Society has an interest in ensuring that children are raised in a stable environment. Government furthers this interest by establishing (or really, maintaining, since marriage predates the nation-state)a legal framework for such stable environments.
In legal proceedings logic is not a primary consideration. It's not even secondary. The purpose of law is to provide stability. People should be able to predict the effects of their actions. It's termed Stare Decisis - that which has been decided.
Per this doctrine "common law" or "Black Letter Law" has traditionally prevailed. To break precedent with commonly accepted societal norms, as codified, is judicially radical. Prop 8 was a reaction, by the people, to a perceived radical action by the California Supreme Court.
I don't believe that the Federal courts will tolerate these shenanigans. I base this on the actions of the USSC in the case of the 2000 Presidential election. In that action the USSC issued a similar request to the FSC which it ignored by proceeding to issue another disputed ruling before answering. The language was lawyerly but I sense that the USSC sent a clear message about overdogs and underdogs.

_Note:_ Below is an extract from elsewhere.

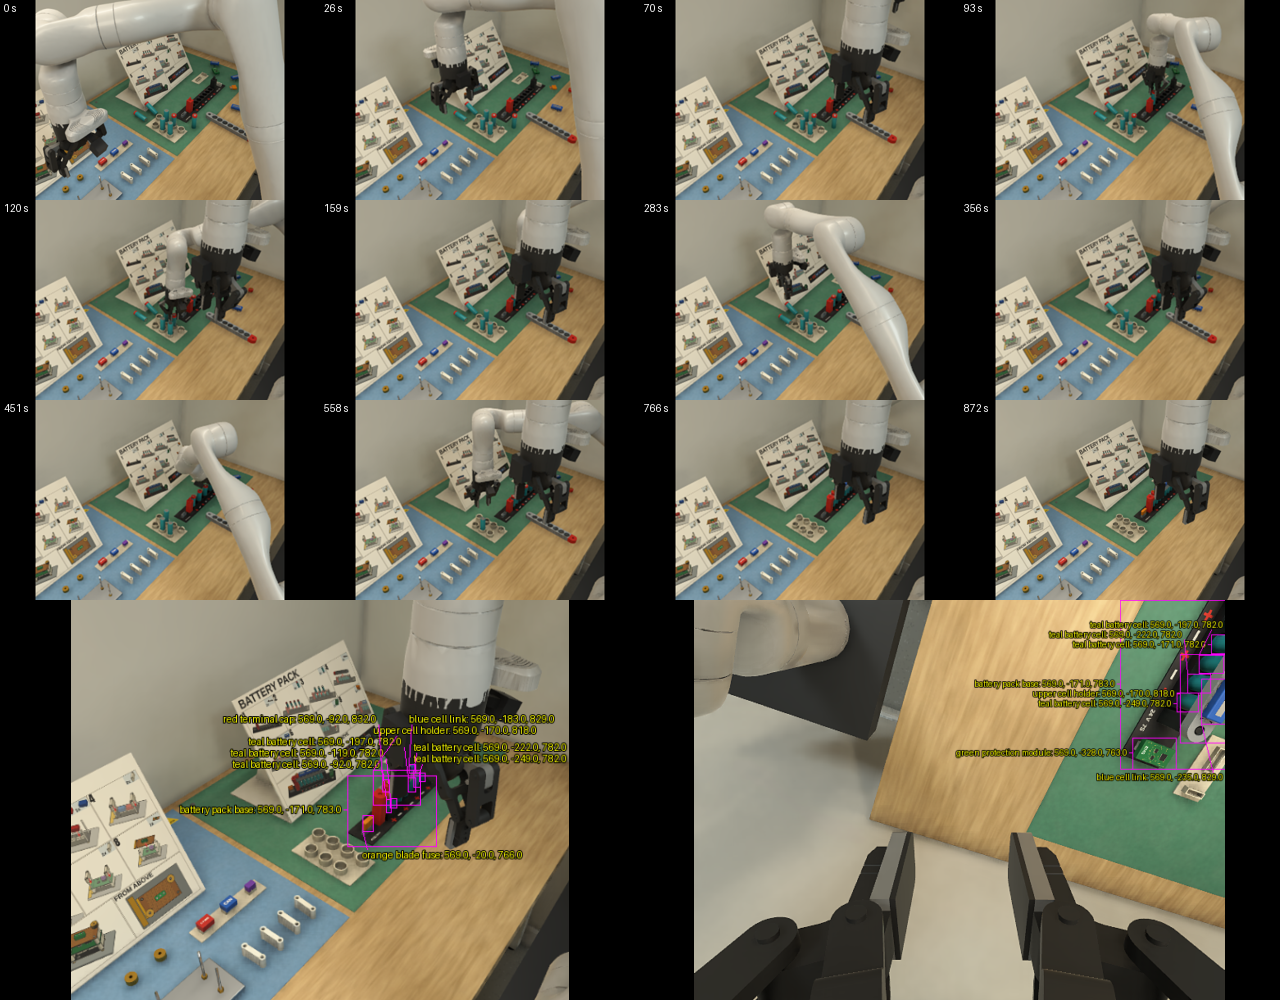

Society has an interest in ensuring that children are raised in a stable environment. Government furthers this interest by establishing (or really, maintaining, since marriage predates the nation-state)a legal framework for such stable environments.
Then outlaw having children in unstable environments, which, of course, means that all children who are victims of divorce should be taken away from their parents, since so many divorces result in unstable environments.
Then outlaw having children in unstable environments, which, of course, means that all children who are victims of divorce should be taken away from their parents, since so many divorces result in unstable environments.
"Of course?"
Your argument would make sense if and only if taking children from their divorcing parents and giving them to other people was somehow more "stable" than leaving them in the custody of one or both of their parents. I'm sure you aren't dumb enough to believe THAT is true, so why would you say "of course"?
The energy wasted on advocating "same sex marriage" would have been better expended on an effort to get the government out of people's romantic and/or religious rites and ceremonies altogether.
Two points:
(1): Having your marriage officially recognized by the state gives you rights and privileges above and beyond what other people get.
(2): The overwhelming majority of Americans are either currently married or expect to be in the future.
In short, you are asking a large majority of voters to give up their government benefits just so they don't have to listen to people argue about same-sex marriage. Good luck with that.
Roy Lofquist said...
The purpose of law is to provide stability.
That's only partially correct. The real purpose of law is to protect money. Through that protection, you provide stability.